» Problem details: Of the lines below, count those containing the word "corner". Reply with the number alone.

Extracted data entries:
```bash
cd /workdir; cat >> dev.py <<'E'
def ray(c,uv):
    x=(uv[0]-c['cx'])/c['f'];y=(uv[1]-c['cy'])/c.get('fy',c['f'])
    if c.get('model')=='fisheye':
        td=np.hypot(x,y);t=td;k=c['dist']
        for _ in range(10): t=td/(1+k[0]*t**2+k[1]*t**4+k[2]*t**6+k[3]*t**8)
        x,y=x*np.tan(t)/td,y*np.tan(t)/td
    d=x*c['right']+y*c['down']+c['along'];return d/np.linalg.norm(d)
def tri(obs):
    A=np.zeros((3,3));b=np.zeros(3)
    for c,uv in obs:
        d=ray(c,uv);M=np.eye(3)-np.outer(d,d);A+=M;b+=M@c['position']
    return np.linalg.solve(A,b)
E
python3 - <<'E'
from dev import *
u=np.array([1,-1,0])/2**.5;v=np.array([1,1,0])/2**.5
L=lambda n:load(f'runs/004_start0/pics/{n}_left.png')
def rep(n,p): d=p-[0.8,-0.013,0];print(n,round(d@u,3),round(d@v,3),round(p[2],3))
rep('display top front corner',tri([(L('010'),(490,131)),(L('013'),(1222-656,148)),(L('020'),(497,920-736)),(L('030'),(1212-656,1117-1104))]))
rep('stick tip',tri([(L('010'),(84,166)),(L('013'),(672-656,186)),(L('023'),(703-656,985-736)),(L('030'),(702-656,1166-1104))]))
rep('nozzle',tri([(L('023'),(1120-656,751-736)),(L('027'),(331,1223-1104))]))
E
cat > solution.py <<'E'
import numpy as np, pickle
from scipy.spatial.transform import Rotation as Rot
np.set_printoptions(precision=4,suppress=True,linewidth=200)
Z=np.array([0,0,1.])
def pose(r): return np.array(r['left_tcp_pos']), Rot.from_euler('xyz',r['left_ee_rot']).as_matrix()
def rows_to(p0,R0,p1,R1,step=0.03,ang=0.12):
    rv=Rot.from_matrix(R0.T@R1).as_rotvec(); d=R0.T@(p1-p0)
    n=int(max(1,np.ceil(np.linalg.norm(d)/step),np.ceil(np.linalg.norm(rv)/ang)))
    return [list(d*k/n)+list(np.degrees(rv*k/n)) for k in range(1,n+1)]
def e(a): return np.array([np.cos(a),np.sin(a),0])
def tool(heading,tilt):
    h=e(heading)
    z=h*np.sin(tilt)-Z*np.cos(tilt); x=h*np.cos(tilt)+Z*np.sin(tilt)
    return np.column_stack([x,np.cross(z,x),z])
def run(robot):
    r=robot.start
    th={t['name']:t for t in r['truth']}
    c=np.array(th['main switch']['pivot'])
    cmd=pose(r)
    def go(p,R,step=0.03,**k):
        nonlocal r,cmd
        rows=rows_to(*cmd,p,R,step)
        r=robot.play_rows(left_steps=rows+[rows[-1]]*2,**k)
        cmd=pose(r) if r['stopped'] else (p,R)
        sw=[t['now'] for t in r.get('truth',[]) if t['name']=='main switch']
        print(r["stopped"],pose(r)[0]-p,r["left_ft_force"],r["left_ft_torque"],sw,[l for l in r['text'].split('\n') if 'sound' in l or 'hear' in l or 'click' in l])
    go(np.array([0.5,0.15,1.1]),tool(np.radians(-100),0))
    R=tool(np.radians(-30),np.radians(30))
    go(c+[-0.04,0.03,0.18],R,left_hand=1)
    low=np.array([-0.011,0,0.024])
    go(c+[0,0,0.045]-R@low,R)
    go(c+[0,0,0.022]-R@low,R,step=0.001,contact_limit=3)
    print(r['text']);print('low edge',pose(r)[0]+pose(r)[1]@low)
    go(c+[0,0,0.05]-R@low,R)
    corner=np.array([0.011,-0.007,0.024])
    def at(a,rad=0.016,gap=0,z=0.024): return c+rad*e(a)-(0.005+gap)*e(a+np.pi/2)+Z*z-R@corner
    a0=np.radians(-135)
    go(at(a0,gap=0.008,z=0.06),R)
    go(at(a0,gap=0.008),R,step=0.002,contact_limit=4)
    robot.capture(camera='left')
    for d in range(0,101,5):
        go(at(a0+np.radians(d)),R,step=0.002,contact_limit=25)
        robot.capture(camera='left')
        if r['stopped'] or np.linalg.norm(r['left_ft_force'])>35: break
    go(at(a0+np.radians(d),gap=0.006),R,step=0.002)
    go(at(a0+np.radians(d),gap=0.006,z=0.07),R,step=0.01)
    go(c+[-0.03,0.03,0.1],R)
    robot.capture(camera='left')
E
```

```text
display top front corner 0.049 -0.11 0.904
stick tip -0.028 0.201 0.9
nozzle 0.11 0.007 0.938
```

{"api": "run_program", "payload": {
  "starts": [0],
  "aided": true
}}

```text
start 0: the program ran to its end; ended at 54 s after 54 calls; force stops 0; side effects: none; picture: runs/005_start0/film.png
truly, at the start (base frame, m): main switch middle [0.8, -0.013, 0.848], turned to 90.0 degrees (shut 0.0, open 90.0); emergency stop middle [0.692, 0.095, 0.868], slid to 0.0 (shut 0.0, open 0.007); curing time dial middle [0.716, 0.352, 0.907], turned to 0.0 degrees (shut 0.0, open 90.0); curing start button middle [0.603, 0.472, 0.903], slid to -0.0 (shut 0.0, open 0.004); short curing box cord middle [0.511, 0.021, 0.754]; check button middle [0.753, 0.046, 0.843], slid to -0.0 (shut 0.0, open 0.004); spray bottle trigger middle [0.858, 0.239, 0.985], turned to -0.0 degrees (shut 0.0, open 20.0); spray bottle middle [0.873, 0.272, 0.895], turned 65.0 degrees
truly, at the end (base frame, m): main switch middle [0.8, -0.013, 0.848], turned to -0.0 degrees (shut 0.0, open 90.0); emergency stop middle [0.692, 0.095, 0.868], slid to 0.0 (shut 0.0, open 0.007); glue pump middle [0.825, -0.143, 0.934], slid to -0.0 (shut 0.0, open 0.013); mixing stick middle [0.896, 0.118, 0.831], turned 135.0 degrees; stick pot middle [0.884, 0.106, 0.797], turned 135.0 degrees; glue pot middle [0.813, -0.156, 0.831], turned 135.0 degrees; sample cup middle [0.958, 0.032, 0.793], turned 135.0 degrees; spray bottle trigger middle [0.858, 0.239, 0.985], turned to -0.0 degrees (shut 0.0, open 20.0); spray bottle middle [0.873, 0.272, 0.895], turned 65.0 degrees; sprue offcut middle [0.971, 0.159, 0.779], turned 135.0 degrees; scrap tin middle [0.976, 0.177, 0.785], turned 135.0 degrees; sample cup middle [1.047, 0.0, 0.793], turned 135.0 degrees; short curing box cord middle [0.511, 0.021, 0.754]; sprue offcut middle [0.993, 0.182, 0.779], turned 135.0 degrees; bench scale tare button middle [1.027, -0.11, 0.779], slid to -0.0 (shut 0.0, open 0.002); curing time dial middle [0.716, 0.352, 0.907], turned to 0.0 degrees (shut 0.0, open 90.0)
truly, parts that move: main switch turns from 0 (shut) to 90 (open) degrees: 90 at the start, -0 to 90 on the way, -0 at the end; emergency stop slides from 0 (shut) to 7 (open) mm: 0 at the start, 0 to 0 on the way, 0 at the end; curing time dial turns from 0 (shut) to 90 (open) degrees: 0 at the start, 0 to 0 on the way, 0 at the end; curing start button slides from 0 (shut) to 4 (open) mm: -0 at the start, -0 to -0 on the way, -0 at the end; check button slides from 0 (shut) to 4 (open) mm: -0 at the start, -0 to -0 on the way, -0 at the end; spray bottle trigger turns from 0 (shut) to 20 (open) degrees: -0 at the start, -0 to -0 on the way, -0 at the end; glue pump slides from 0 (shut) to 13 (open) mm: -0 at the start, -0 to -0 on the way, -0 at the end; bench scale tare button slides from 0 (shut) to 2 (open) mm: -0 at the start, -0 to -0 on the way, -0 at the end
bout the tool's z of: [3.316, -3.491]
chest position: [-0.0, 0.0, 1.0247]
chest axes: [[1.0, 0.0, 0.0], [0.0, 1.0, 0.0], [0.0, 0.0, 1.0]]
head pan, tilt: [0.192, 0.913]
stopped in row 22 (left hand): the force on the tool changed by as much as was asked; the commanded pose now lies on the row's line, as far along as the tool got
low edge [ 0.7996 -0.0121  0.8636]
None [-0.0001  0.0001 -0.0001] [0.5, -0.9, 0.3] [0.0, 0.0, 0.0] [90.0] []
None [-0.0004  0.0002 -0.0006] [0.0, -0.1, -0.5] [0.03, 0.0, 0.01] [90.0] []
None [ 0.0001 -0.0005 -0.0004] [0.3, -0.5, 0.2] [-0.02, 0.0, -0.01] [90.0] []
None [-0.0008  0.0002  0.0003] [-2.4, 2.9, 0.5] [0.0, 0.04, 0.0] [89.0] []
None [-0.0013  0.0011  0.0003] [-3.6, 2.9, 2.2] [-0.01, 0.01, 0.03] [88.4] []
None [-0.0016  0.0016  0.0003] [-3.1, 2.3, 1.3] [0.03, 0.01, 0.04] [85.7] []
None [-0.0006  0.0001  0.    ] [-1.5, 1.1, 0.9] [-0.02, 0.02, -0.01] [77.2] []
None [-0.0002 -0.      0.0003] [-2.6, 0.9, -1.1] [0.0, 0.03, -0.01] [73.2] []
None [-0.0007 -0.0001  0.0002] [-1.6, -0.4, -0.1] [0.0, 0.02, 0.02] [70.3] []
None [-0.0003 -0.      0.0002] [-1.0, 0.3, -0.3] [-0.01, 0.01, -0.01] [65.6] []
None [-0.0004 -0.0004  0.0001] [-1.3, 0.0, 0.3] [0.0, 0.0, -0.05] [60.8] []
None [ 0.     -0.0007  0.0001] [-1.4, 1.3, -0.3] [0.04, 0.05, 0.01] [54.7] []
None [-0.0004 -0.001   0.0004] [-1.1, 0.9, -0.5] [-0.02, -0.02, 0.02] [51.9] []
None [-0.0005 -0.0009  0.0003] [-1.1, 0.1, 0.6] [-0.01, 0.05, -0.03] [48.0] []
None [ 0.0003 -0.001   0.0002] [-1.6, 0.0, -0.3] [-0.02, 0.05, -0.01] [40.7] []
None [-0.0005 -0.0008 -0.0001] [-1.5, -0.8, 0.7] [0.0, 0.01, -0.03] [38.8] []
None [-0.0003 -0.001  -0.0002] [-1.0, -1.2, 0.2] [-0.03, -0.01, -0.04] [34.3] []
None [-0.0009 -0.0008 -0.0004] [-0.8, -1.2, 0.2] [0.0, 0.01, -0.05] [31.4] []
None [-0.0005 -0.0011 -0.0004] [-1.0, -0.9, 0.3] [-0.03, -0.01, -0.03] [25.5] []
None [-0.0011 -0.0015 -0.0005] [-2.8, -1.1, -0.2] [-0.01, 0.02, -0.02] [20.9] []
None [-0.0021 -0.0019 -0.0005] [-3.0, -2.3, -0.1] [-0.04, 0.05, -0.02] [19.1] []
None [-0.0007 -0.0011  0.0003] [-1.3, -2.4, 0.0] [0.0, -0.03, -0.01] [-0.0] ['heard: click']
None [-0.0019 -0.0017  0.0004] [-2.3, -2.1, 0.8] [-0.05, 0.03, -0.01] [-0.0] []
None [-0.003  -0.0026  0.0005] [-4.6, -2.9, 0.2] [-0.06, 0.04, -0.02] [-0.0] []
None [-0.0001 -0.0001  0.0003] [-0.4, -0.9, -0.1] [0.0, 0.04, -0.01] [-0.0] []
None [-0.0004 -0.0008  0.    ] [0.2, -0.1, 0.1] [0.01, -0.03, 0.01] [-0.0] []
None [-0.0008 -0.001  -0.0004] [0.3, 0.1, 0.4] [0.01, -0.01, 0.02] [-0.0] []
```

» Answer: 4